Factors Affecting the Rate of Photosynthesis — AQA GCSE Biology
Several environmental factors control how fast photosynthesis happens. The slowest one acts as the limiting factor.
The three main factors
- Light intensity — more light gives a faster rate (until another factor limits it).
- Carbon dioxide concentration — more CO₂ gives a faster rate.
- Temperature — increases the rate up to an optimum; too hot and the enzymes denature, so the rate falls.
(The amount of chlorophyll also affects the rate and can be reduced by disease or lack of minerals.)
Limiting factors
A limiting factor is the factor in shortest supply that holds back the rate. On a graph, the rate rises as a factor increases, then levels off when a different factor becomes limiting.

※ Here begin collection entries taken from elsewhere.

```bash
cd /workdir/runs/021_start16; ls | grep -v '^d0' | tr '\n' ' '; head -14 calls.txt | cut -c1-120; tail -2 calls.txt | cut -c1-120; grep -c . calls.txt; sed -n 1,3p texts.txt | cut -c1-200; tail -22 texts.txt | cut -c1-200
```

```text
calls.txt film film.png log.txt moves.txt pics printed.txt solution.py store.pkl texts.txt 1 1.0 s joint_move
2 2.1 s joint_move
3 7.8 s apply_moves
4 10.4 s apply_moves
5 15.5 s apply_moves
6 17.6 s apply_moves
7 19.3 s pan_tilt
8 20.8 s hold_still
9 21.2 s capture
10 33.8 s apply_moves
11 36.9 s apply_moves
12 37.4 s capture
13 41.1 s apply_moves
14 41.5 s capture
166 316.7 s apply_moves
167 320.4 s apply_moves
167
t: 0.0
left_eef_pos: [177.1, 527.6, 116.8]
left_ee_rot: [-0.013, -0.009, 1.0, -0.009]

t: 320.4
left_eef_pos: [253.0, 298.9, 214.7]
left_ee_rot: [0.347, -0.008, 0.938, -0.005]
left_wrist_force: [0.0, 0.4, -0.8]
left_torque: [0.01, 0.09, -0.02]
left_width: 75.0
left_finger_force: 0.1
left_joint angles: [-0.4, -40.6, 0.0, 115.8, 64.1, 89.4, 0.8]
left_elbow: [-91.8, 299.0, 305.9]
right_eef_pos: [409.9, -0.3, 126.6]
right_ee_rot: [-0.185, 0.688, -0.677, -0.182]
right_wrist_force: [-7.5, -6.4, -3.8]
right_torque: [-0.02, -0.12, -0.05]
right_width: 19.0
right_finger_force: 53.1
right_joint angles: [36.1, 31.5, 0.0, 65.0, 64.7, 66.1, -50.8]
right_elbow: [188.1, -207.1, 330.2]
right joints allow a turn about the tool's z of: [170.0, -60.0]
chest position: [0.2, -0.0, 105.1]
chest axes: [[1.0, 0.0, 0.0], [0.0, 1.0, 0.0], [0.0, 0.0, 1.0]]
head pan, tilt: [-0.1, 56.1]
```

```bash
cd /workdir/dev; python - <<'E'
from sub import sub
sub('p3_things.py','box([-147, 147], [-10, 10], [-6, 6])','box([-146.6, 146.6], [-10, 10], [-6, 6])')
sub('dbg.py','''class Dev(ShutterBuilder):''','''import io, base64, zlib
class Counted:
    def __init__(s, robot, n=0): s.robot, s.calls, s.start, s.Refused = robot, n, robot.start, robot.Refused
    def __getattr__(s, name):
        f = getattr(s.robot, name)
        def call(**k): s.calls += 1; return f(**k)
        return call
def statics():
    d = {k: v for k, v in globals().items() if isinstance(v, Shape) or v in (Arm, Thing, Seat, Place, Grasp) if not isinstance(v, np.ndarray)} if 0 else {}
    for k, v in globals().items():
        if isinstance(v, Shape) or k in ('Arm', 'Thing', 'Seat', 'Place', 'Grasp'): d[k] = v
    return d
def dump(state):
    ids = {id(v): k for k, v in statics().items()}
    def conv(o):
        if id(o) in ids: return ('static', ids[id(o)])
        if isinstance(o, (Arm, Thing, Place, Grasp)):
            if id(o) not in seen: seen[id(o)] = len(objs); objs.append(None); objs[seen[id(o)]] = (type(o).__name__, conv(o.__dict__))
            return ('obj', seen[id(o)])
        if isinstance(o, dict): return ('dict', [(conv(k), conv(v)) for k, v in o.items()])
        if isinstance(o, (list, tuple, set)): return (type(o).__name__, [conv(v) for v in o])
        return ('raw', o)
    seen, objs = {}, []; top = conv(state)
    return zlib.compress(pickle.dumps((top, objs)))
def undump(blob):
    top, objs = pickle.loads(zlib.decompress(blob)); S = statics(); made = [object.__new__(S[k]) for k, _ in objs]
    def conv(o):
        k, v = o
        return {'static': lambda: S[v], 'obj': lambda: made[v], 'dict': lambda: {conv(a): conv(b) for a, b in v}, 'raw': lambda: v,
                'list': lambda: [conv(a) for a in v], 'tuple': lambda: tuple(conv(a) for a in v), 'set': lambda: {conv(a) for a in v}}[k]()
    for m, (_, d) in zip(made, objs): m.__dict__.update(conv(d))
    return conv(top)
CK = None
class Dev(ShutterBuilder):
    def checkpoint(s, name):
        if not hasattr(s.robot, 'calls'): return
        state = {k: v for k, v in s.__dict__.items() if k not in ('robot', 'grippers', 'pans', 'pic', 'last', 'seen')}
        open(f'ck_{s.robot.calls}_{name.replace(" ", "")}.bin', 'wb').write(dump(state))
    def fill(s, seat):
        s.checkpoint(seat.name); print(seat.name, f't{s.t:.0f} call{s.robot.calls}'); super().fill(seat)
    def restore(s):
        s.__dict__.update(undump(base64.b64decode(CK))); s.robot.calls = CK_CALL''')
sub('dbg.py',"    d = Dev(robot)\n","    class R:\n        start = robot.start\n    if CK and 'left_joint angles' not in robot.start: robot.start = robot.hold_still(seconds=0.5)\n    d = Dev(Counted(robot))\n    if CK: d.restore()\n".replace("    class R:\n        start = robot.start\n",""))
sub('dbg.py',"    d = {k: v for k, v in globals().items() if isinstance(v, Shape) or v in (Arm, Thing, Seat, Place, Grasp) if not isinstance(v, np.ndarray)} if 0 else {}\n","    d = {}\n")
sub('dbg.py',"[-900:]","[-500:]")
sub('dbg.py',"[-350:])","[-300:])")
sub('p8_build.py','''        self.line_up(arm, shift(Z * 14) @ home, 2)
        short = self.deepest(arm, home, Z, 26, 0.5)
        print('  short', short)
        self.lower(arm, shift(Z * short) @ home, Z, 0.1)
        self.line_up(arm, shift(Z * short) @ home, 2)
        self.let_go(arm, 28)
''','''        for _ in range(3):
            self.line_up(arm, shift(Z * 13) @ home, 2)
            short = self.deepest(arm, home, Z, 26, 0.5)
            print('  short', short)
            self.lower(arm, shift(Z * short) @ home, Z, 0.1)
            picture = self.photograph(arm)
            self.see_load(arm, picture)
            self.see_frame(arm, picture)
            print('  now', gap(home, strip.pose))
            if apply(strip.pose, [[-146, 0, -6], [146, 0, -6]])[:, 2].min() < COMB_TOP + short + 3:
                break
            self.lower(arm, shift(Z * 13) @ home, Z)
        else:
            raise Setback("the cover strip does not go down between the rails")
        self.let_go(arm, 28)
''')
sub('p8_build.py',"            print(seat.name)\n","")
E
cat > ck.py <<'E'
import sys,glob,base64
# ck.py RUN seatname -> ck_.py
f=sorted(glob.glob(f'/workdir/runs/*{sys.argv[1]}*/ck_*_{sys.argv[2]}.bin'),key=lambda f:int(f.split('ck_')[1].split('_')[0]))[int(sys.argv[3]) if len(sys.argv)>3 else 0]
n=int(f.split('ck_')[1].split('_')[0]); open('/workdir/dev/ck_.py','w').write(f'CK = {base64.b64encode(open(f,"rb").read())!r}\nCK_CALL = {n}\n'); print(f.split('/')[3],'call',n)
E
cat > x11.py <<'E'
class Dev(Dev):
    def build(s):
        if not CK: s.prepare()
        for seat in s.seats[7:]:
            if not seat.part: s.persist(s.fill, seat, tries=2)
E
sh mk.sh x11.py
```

Light intensity and the inverse square law
Light intensity is inversely proportional to the square of the distance from the source: $$\text{light intensity} \propto \frac{1}{\text{distance}^2}$$ So doubling the distance reduces the light intensity to one quarter.
Commercial use
Greenhouse growers control light, temperature and CO₂ to maximise the rate and increase yield, balancing the cost of doing so against the extra profit.
Exam tips
- Learn the three main limiting factors.
- On a graph, explain which factor is limiting at each part of the curve.
- Apply the inverse square law to light intensity and distance.
- Link greenhouse conditions to increasing yield as an economic decision.